Friday, April 27, 2018

Today in 1953, Eisenhower Signs Executive Order Banning Gay and Lesbian Federal Workers

President Dwight D. Eisenhower issued Executive Order 10450 today, April 27, in 1953. Under the order, thousands of lesbian and gay applicants were barred from federal employment and more than 5,000 federal employees were fired under suspicions of being homosexual. It came as a part of the U.S. "Lavender Scare" witch hunts which contributed to and complemented the McCarthyist Red Scare. 

From 1947 to 1961 the number of firings based on sexual orientation were far greater than those for membership in the Communist party. It was not until 1973 that a federal judge ruled that a person's sexual orientation alone could not be the sole reason for termination from federal employment, and not until 1975 that the United States Civil Service Commission announced that they would consider applications by gays and lesbians on a case by case basis.

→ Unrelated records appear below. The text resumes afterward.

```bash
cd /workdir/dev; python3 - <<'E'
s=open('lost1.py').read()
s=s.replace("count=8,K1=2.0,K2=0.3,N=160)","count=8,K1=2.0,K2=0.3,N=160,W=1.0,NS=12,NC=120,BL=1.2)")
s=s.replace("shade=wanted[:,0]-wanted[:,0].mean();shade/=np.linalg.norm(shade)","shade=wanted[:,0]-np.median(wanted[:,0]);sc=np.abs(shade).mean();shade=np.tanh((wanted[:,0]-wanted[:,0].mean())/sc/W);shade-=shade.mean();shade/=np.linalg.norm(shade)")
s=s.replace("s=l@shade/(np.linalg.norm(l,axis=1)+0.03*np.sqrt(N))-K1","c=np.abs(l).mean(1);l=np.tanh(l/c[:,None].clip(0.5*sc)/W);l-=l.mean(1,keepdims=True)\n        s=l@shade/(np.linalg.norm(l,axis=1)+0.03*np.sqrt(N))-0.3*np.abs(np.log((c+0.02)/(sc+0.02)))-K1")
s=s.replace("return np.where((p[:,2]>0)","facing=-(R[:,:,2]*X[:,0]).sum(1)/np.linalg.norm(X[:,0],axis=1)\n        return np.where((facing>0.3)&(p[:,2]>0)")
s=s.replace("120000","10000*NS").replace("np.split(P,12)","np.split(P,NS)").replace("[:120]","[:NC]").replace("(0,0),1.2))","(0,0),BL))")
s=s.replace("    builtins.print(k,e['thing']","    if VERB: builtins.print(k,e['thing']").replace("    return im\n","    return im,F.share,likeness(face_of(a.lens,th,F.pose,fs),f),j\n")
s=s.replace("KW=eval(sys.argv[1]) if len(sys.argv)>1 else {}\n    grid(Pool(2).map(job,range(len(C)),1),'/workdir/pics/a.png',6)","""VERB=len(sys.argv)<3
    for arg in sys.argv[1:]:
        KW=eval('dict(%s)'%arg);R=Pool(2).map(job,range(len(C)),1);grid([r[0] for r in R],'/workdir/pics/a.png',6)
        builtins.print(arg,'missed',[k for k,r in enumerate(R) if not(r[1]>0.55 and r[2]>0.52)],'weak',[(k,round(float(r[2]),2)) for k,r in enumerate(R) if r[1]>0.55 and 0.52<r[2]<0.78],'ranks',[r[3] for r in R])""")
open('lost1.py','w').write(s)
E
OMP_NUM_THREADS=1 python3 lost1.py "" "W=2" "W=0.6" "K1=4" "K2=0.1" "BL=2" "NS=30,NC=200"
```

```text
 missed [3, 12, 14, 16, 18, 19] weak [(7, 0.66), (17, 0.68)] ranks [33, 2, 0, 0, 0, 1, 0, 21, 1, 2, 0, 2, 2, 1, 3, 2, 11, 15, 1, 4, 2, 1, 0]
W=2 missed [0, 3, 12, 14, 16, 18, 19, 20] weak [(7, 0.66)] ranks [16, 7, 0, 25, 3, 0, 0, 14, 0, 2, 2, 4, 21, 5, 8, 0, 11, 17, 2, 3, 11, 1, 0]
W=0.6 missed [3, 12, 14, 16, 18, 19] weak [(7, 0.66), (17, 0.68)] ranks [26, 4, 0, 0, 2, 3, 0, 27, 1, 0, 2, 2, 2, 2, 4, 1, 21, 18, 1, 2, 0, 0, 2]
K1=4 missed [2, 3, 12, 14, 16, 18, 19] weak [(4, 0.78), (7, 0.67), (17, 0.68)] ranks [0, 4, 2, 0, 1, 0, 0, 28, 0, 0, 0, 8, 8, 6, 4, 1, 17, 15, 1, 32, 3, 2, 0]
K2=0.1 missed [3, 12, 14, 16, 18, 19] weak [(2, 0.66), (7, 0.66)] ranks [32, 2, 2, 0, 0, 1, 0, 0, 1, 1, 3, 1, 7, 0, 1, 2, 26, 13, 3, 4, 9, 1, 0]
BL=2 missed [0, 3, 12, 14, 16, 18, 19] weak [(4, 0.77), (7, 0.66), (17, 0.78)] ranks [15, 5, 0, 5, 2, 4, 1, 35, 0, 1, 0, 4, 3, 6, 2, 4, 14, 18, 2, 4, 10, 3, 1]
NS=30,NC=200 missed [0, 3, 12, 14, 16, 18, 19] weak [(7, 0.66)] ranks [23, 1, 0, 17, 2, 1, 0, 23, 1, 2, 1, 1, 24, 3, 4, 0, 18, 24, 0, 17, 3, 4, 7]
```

Astronomer Frank Kameny (pictured in 2010) was fired from
his government job in 1957 for being gay. He would later sue
the government in a case that went to the US Supreme court
and would found the gay rights Mattachine Society.
Previously, the criteria used to define a security risk were largely political, that is, affiliation with suspect organizations or a clear demonstration of disloyalty. Executive Order 10450 added more general estimations of character, stability, and reliability. Its language was broad: "Any criminal, infamous, dishonest, immoral, or notoriously disgraceful conduct, habitual use of intoxicants to excess, drug addiction, or sexual perversion." 

Without explicitly referring to homosexuality, the executive order responded to several years of charges that the presence of homosexual employees in the State Department posed blackmail risks. The executive order had the effect of banning gay men and lesbians from working for any agency of the federal government.

The press recognized the revolutionary nature of the new executive order. The Washington Post said that it established not a loyalty test but a "suitability test." Some in government referred to their new "integrity-security" program. Some of those the press expected to be excluded from federal employment included "a person who drinks too much," "an incorrigible gossip," "homosexuals," and "neurotics."

In 1975, the U.S. Civil Service Commission ended a ban on gays and lesbians in the federal civil service. In 1977, the State Department lifted a policy barring gays from employment in the Foreign Service. Around the same time, the IRS ended its policy of requiring "homosexual education and charity groups to publicly state that homosexuality is a 'sickness, disturbance, or diseased pathology'" before obtaining section 501 tax-exempt status.

The order's language restricting national security access based on sexual provision was also repealed in 1995 when President Bill Clinton signed Executive Order 12968, which stated that "The United States Government does not discriminate on the basis of race, color, religion, sex, national origin, disability, or sexual orientation in granting access to classified information." The order's language concerning employment and sexual provision was also repealed when Clinton signed executive order Executive Order 13087 in 1998.

The order was explicitly repealed in 2017, when President Obama signed Executive Order 13764, the last of his Administration.